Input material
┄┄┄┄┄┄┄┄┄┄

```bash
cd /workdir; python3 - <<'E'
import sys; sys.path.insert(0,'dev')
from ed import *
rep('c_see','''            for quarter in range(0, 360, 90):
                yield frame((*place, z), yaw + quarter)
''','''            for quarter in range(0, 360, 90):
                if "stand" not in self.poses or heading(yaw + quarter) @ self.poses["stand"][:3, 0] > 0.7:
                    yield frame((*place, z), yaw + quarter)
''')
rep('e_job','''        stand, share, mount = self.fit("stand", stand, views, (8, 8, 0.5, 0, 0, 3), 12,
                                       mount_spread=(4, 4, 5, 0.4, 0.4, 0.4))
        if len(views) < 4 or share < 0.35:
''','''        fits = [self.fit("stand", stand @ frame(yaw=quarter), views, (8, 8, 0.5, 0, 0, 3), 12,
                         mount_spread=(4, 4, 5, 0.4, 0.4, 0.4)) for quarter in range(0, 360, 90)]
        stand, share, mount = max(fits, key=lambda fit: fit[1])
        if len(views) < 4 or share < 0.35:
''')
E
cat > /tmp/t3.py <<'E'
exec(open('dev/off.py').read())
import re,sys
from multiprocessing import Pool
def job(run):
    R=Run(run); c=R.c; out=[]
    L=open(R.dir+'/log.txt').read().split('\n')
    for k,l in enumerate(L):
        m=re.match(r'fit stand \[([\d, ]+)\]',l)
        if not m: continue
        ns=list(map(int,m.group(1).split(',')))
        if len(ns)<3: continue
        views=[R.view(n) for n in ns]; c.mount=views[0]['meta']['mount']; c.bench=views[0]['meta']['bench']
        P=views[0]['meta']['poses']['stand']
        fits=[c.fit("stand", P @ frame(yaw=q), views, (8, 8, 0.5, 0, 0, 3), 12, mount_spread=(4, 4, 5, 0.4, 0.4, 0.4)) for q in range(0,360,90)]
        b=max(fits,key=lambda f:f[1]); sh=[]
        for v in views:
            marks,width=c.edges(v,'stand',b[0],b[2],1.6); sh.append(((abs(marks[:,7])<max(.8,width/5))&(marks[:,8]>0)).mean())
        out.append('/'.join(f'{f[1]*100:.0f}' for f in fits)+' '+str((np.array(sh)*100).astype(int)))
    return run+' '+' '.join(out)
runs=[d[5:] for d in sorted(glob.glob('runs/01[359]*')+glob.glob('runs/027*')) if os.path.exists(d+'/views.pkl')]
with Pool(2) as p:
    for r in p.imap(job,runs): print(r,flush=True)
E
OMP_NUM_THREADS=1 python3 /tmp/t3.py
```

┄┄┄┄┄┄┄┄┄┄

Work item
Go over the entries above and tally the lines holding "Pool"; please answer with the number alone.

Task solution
2